To keep with the spirit of the test- the object would have to have a private string buffer to maintain itself…

Doh, I should have put the results up. Many iterations of a long string is 8678ms Vs 19ms. Seems on hell of a difference to me.

Concatenation FewIterations:ShortString: 4ms
Concatenation ManyIterations:ShortString: 9ms
Concatenation FewIterations:LongString: 2196ms
Concatenation ManyIterations:LongString: 8678ms

StringBuild FewIterations:ShortString: 1ms
StringBuild ManyIterations:ShortString: 1ms
StringBuild FewIterations:LongString: 10ms
StringBuild ManyIterations:LongString: 19ms

Generally speaking the big time sinks are things like reading from disk or large database transactions. Another big one is using too many small functions try break apart strings piecemeal.

So the biggest ways to optimize:
(1) Use as few database transactions as possible (within reason). Also optimizing your database tables that you read often can make your programs much faster.
(1b) However, use a database over file transactions as a mature database is nearly always faster.
(2) Read or write all file data at once (with good functions, let the system optimize, it generally does well in mature languages).
(3) Use Regular expressions wherever it makes sense to-These suckers are FAST! Of course don’t use them for simple finds, as they are still slower than a single function.

String concatenation would not even be on the radar.

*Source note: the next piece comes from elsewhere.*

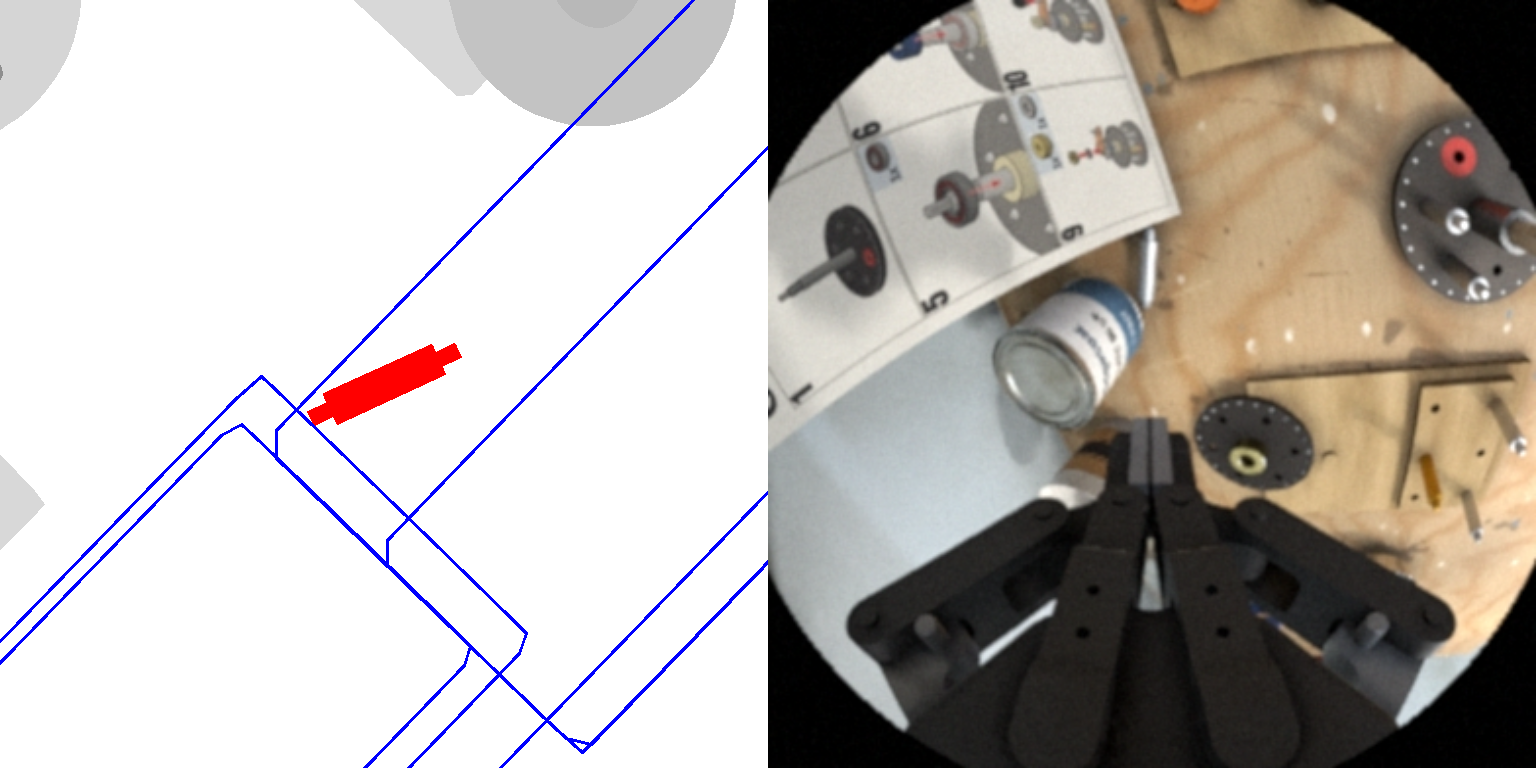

It’s just too minor to be an issue. (Unless of course you have Schlemiel loops, but that’s a different problem).

++Daniel

It can make a huge difference in C++.

I changed a function that built some XML that gets absolutely hammered from:
CString tmp;
mp.Format(L/%s\r\n), elementName);

to:
wchar_t endElem[1000];
BuildBufferFromPieces(endElem, L/, elementName, L\r\n);

CPU usage dropped from 60% to about 15% (as I recall) – this is a very heavily threaded server app doing tons of work. The fact that there was no constructor, no heap allocation, etc, etc was probably involved.

Of course I didn’t optimize until I started profiling and found out I was spending a ton of time in this function.

But the point it is, it can matter if you’re coding close to the metal.

I would expect .NET to optimize this for me already (like java does). Your performance tests lead me to believe that optimizations are happening under the covers.